BMI and its fellow performing right organizations, and their digital licensing customers have created an orderly marketplace. In fact, a performing right license is the easiest for music users to obtain. A customer has only to ask BMI or ASCAP for a license and one will be automatically granted, pursuant to their consent decrees. A wide spectrum of lawmakers and policy experts, from the Cato Institute to the Electronic Frontier Foundation, to members of Congress and the U.S. Copyright Office have endorsed the collective administration of rights and the blanket license as used by the Performing Rights Organizations as the preferred business model for licensing in the digital age.

Last year, BMI's digital licensing revenues grew by more than 70%. We have signed marketplace-driven long-term agreements for more than 3,700 outlets for digital music including more than 200 ringtone and mobile entertainment providers. Each quarter BMI processes hundreds of millions of digital performances and reports internet and ringtone royalties with transparency to our writers and publishers. In this fast-growing marketplace, BMI, a non-profit making entity, has become a paradigm of the trusted broker creating a marketplace with a state-of the art management system at a very low administrative cost, and a high level of customer service. Our sister collecting societies in Europe and Asia, where the ringtone market is more developed, have paid out hundreds of millions of dollars to songwriters and copyright owners over the past several years.

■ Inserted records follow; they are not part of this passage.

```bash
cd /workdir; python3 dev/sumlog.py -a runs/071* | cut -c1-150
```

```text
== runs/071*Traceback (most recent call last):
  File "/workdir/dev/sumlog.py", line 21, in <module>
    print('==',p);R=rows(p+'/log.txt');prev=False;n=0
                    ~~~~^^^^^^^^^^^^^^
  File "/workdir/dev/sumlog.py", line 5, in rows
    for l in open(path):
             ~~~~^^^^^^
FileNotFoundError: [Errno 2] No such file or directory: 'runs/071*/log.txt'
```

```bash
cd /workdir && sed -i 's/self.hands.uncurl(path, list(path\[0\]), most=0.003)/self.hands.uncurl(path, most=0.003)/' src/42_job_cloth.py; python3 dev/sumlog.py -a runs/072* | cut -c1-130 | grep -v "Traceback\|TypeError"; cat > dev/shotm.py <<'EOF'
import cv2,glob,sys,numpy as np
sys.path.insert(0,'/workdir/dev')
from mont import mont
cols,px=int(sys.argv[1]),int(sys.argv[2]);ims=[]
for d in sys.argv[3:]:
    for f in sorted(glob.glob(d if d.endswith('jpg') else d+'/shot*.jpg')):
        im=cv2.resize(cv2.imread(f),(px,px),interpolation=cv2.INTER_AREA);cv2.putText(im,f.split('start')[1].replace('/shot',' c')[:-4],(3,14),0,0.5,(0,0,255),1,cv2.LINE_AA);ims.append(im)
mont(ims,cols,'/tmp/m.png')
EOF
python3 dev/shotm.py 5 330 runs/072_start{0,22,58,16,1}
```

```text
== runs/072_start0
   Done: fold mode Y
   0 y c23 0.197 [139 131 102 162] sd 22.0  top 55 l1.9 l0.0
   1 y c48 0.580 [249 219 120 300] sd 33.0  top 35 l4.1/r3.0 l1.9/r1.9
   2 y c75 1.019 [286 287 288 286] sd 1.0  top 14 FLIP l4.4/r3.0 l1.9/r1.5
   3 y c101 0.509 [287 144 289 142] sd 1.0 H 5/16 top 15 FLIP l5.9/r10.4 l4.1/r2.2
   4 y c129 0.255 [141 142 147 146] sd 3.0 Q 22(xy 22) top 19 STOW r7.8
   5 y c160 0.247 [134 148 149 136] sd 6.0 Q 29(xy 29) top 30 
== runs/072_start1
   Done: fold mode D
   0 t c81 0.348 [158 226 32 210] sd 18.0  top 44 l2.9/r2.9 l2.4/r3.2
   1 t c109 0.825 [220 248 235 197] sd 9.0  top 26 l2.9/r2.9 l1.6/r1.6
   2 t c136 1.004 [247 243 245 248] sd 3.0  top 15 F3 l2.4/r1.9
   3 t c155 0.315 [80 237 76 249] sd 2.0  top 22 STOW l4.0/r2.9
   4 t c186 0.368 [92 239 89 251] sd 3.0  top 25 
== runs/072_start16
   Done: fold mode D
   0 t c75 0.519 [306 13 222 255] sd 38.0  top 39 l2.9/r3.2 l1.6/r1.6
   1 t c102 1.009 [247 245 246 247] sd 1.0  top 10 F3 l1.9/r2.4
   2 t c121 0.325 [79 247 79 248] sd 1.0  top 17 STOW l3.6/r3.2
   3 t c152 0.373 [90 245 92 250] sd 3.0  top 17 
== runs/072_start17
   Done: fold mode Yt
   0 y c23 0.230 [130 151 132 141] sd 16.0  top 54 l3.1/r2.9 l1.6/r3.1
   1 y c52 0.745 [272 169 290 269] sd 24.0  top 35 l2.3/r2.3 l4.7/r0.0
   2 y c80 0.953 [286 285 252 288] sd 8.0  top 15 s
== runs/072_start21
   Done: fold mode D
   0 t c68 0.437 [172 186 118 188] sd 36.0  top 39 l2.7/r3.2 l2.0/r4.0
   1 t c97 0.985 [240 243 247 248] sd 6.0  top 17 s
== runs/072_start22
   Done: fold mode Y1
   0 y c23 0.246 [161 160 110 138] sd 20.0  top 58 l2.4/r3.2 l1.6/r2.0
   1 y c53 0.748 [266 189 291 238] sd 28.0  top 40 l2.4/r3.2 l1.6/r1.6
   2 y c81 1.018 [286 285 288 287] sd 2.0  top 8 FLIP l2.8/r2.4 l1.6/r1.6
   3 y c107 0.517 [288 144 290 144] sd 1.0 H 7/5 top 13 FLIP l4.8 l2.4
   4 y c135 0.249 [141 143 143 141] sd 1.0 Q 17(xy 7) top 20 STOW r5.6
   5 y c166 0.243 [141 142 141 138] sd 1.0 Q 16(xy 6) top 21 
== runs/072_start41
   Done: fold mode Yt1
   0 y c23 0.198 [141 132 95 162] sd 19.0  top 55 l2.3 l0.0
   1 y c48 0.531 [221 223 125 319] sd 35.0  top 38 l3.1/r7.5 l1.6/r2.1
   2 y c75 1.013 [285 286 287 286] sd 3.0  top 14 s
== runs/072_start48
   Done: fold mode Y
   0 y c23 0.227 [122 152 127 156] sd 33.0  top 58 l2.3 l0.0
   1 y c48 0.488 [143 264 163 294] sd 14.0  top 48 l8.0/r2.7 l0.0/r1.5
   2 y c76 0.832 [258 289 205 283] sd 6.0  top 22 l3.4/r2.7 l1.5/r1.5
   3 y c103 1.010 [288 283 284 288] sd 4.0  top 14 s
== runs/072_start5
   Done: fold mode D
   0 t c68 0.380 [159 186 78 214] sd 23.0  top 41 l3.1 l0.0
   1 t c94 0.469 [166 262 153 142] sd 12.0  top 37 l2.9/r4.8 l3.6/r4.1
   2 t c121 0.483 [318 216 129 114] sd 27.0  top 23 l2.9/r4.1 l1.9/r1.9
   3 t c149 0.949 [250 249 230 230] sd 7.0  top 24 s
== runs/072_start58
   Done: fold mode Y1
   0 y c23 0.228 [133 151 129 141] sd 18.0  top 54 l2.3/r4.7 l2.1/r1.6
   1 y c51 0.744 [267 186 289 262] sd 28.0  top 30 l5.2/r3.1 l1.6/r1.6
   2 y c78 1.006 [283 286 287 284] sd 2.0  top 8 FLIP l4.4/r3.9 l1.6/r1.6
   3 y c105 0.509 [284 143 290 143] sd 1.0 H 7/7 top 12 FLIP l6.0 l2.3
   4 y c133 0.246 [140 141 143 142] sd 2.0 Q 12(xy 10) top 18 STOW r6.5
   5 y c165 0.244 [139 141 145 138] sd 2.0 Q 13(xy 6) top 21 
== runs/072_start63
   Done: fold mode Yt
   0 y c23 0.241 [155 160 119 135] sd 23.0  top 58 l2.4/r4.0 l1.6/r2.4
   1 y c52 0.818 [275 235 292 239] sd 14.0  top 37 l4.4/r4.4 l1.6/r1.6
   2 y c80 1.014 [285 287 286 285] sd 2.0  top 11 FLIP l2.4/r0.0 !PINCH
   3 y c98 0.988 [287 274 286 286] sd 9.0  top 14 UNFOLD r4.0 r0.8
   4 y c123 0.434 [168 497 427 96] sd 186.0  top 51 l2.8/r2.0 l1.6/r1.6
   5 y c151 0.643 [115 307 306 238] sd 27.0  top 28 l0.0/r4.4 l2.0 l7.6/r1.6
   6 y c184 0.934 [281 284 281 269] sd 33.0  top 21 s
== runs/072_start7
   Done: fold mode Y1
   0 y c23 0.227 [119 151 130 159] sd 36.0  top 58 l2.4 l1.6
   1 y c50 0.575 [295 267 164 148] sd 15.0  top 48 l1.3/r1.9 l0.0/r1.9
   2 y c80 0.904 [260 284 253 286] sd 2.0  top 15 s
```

We understand the challenges of building the market for digital copyrights. While our efforts have focused on establishing an independent value for the performing right, we have also supported our colleagues in music publishing and recorded music as they meet the unique challenge of licensing the mechanical, synchronization and master recording rights. We applaud efforts to simplify and accelerate the licensing of recordings for master ringtones and ringbacks, provided the rights and income of writers and publishers are not compromised.

A recent Billboard commentary announcing a new initiative in this regard was silent on the role of the performing right in their licensing plan. The initiative, however, raises fundamental questions: if performing rights are included, how are they valued in the bundles, and how will the performing right royalties be accounted for and paid to songwriters and music publishers? Are we looking at a business model that circumvents performing rights organizations such as BMI and ASCAP? If so, this may not be real progress for songwriters, composers and publishers.

If the performing right is devalued or negated, then songwriters and composers who rely on their performing right royalties may find their income reduced, or eliminated, in some of the most important future markets for the use of their works. The result: the multiple and distinct income streams that have benefited songwriters, composers, music publishers, recording artists and labels alike are put in jeopardy and a viable marketplace for administration and licensing of music copyrights may be permanently disrupted.

The agreement proposed in the Billboard commentary, and others recently announced, may not include the bundling of the performing right. But, if it is the intention to license the performing right along with other rights, which is an available option, we would certainly hope that the level of royalties flowing to songwriters and music publishers for the performing right would at least match what BMI and other performing right organizations have successfully established over the past several years.

Today, the performing right is alive and well and working to the benefit of songwriters, composers and music publishers in the digital arena. In many cases, it is their economic lifeblood. Let's not tinker with something that's working so well, for so many.